NARC, the most recent reboot of the war on drugs game, was supposed to be some sort of great leap in innovation in the franchise... what you got was a bad marriage between a game that wanted to be Grand Theft Auto, yet kept straying into the not so freeform gameplay world of Predator : Concrete Jungle (with limited cityspace to explore, limited gaming options and the sameness of gameplay throughout... only I'd rather you play Predator : Concrete Jungle than this mismash). Of course the gameplay wasn't the biggest thing that hung on this game's neck, and made it the punching bag of the media, oh no. That would be the retarded idea of making the drugs you confiscated from the dealers in said game act as power ups (making you run super fast or maybe invincible or slow time or something or another, I forgot what). Yeah, of course the media would jump all over that like crazy, it's a game promoting drug use (and to think the original had you out destroying drugs, not getting huffed and high on the drugs you were taking from the so called bad guys). Probably didn't help, come to think of it, that there was an unlockable element that you could only unlock by... yes... finding MORE DRUGS! Oh, and for the record? The gameplay was so whack you really didn't need the drugs as a good supply of meds from the pharmacy... the pharmacy?!?... and good weapons carried you through the game just fine without the need to sauce up. Me? I turned in all my drugs at the police station, and marveled how all the town's "prostitutes" were only into kissing and being groped for money, and nothing else. (And yes, I know The Warriors later did the same thing but not to the high degree of ridiculousness as NARC).
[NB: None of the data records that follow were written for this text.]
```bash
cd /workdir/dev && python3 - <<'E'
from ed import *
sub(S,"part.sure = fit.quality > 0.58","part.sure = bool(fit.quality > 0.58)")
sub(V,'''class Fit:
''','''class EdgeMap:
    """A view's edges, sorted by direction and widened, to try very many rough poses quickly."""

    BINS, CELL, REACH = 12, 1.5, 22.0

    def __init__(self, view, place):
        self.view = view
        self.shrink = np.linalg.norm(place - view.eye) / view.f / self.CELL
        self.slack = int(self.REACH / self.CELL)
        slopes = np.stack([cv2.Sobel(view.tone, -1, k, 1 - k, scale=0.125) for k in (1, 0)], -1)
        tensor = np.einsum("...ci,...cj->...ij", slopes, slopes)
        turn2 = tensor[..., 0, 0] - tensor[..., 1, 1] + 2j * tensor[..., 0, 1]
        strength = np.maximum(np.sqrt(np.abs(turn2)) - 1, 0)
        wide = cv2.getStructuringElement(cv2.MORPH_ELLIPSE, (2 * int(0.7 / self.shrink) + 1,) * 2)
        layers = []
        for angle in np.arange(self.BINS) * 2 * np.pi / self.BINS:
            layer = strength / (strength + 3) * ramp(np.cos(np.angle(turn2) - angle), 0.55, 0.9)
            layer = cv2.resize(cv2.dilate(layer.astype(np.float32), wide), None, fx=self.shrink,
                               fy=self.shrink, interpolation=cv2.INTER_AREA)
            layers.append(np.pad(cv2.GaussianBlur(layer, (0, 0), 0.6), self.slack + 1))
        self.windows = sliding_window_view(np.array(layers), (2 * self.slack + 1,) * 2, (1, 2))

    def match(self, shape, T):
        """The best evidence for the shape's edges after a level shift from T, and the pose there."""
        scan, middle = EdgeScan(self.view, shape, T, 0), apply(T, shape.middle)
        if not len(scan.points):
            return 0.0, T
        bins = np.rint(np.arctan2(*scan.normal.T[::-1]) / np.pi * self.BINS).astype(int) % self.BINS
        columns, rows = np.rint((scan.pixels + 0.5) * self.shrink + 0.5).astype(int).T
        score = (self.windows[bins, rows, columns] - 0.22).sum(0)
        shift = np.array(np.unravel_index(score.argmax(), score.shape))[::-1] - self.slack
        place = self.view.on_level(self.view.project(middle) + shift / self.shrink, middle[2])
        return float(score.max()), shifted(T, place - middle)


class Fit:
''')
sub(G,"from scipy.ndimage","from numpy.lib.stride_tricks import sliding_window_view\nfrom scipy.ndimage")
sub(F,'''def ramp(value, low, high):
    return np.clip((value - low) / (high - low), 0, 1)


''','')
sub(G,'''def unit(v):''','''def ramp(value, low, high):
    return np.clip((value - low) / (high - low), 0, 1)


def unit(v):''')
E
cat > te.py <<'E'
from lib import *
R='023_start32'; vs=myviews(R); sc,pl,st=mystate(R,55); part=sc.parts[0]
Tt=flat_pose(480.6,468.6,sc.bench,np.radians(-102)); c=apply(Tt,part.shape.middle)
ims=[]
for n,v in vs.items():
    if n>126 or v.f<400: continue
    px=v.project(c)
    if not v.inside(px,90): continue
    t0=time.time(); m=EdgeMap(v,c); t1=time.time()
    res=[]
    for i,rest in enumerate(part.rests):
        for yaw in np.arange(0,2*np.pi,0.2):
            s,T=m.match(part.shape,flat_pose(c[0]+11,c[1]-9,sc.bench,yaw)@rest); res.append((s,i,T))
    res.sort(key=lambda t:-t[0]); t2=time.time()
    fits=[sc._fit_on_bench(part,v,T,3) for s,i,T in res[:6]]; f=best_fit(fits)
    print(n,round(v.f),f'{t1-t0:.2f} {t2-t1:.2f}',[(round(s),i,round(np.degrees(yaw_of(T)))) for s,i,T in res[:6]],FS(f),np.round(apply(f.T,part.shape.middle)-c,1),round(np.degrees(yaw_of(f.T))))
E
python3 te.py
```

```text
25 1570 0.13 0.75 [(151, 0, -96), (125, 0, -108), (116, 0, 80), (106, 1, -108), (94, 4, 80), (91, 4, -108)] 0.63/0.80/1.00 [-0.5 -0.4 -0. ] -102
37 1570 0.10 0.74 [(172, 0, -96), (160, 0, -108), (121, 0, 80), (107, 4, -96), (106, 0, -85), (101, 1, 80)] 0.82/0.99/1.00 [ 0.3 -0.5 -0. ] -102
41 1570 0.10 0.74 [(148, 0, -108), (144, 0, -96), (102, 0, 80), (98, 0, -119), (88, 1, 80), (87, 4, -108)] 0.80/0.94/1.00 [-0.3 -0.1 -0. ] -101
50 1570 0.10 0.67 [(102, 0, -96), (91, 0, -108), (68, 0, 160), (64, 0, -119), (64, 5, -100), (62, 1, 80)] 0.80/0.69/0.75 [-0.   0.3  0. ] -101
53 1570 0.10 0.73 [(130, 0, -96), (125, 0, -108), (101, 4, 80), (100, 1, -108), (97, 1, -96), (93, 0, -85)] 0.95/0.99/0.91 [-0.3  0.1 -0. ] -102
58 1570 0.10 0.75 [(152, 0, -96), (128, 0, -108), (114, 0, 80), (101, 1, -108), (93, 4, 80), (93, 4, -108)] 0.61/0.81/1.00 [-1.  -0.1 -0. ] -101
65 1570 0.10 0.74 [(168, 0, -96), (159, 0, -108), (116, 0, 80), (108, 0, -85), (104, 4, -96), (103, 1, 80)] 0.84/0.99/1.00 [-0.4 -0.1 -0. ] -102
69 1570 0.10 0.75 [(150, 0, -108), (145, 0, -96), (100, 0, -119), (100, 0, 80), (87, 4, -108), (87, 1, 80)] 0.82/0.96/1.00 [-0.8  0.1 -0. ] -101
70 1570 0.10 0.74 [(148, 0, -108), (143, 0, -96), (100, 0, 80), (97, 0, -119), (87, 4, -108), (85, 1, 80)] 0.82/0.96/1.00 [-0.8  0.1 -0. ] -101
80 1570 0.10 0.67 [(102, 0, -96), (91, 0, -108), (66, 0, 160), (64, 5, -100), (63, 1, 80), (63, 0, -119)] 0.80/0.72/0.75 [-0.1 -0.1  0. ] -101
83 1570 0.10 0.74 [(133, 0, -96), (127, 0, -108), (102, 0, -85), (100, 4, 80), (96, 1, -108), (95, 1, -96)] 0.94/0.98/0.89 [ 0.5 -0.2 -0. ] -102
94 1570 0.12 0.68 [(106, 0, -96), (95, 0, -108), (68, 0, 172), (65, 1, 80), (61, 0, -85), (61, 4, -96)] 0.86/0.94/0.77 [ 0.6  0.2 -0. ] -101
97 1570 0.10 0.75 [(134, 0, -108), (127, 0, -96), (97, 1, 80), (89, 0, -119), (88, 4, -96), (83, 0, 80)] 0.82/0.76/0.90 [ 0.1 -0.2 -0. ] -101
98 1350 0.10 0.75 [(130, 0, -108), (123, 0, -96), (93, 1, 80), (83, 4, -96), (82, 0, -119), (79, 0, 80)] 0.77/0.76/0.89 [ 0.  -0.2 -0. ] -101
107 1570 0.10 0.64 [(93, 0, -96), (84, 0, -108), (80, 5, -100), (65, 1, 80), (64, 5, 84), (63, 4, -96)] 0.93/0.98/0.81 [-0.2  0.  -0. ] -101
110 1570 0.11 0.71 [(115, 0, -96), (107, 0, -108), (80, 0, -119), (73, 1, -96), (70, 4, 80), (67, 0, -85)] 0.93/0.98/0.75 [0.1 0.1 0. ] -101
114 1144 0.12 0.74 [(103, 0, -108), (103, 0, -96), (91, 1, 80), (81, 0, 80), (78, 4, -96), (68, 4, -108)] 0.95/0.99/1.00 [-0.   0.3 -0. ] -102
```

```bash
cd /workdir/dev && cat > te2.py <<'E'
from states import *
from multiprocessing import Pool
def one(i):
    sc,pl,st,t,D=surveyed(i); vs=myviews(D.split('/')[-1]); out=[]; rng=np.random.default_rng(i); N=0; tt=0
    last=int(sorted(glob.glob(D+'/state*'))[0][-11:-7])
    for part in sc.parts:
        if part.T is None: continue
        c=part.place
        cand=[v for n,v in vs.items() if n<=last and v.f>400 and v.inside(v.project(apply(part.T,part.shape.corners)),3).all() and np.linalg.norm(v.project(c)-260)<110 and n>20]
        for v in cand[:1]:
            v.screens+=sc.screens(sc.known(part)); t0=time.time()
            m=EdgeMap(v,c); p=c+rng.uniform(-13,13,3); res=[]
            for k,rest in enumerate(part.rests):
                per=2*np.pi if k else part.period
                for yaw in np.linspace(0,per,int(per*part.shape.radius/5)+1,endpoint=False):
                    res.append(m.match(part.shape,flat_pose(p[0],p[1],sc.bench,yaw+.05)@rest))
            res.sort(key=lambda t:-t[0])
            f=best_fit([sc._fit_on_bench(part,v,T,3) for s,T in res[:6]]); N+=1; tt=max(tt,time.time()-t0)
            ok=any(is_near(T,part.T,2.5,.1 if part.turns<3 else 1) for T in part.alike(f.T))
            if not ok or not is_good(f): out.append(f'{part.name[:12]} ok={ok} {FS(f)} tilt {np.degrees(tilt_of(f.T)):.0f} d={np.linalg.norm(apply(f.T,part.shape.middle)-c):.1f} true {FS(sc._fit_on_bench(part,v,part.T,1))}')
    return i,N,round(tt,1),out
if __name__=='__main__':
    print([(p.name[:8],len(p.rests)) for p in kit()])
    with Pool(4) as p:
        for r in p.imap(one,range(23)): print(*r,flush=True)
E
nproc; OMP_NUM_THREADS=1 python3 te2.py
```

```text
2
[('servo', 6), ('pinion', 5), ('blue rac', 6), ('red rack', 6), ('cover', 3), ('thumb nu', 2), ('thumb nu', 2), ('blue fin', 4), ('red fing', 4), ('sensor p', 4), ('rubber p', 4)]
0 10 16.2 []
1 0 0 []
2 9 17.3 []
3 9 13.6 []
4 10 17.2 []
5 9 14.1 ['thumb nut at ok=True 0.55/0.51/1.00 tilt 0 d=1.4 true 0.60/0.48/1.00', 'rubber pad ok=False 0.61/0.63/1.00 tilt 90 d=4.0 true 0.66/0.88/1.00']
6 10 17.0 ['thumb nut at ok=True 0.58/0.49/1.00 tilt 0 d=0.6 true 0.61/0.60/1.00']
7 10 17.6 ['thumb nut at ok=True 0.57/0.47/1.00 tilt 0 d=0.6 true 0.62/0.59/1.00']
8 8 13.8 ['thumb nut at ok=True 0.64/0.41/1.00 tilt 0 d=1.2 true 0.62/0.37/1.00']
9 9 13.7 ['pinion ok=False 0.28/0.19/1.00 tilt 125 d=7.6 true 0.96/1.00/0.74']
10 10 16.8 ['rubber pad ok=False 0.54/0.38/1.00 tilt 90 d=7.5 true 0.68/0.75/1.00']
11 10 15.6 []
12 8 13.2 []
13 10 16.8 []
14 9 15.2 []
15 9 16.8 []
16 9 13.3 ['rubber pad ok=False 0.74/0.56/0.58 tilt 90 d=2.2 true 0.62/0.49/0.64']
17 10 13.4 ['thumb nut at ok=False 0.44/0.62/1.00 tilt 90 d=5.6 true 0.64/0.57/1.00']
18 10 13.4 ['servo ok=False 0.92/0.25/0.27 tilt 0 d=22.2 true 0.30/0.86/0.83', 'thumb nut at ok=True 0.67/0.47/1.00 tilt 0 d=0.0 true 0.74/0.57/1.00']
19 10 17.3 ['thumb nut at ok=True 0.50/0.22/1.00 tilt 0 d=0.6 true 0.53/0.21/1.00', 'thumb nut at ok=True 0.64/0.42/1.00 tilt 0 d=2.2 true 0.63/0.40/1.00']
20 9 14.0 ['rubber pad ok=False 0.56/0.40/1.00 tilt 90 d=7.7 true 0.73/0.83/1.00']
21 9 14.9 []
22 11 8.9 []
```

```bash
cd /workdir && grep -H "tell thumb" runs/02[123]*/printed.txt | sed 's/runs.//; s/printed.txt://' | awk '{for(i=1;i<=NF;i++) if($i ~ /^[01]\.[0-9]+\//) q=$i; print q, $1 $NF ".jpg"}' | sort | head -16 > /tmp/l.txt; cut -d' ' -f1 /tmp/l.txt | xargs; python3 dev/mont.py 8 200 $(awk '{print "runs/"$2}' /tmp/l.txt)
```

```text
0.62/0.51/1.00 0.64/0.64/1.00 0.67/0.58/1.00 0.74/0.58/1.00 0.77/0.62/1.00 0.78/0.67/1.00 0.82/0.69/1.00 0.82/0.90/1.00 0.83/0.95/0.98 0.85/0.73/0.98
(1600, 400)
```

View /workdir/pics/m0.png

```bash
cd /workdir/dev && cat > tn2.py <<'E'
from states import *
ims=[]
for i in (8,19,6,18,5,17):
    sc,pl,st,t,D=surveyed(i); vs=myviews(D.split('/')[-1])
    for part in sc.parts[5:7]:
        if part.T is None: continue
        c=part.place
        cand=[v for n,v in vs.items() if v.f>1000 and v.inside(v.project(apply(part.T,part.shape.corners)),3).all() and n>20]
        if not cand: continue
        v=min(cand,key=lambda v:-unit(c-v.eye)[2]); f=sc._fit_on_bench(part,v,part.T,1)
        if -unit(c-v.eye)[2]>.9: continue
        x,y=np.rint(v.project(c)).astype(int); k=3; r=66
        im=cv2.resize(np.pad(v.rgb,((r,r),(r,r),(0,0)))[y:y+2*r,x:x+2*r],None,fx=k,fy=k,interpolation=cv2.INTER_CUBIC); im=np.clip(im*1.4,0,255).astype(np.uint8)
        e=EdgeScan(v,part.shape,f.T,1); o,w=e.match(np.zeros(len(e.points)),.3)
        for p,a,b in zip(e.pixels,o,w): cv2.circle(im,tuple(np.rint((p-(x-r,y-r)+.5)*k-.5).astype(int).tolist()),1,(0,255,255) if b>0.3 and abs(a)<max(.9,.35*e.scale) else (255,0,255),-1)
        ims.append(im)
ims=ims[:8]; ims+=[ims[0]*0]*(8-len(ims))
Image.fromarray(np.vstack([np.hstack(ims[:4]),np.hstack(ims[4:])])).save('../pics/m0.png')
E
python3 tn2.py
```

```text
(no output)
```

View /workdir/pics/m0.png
Speaking of historical sims (or just first slash third person shooters slash strategy games set in a historical setting) if your talking that then you have to mention the single greatest time in history that every game publisher and their third party counterparts can't stay away from (and need therapy to wean themselves off of)... World War II. Yeah. That war. Any give time, at any given year, there's X amount of WWII games on the marketplace. the most famous being, of course, Call of Duty. Right after that we got Brothers in Arms, Medal of Honor... and of course you have your strategies and your button mashers and once you even had a "You got your Champions of Norrath slash Untold Legends game in my WWII top down strategy RPG" experience known as Combat Elite : WWII Paratroopers (from a little third party company that somehow equated a top down game mechanic better known from series like Norrath and X-Men Legends as a good source of "innovation" in a WWII game... which would have been so if the game wasn't so freakin lame). Yeah. I've seen and played a good deal of it at one point or another, WWII, and all I know of WWII in games is one thing... I've stormed the beaches of Normandy, fought through the French Countryside, relived Pearl Harbor and gone on a trip through the Phillipines, not to mention went extreme in cold Mother Russia... several times over... and I'm pretty sure I learned nothing from the experience. No. Not a thing. (No need to go into Vietnam games since that will never reach the height of WWII gaming releases for, well, obvious reasons).

But what about social issues? Well games with drugs in it don't work (as shock and awe or otherwise). Racial violence in games never seem to really have any real emotional power (Spike Lee I demand that thee set thyself down to a gaming publisher and make a game about the topic that will be that powerful, it just needs a good writer and a respectful balance between gameplay and the message the gameplay is conveying... you the man for the job, I know it). And as for games based on powerful events in recent history? Forget it. Does the words "witch hunt" mean much?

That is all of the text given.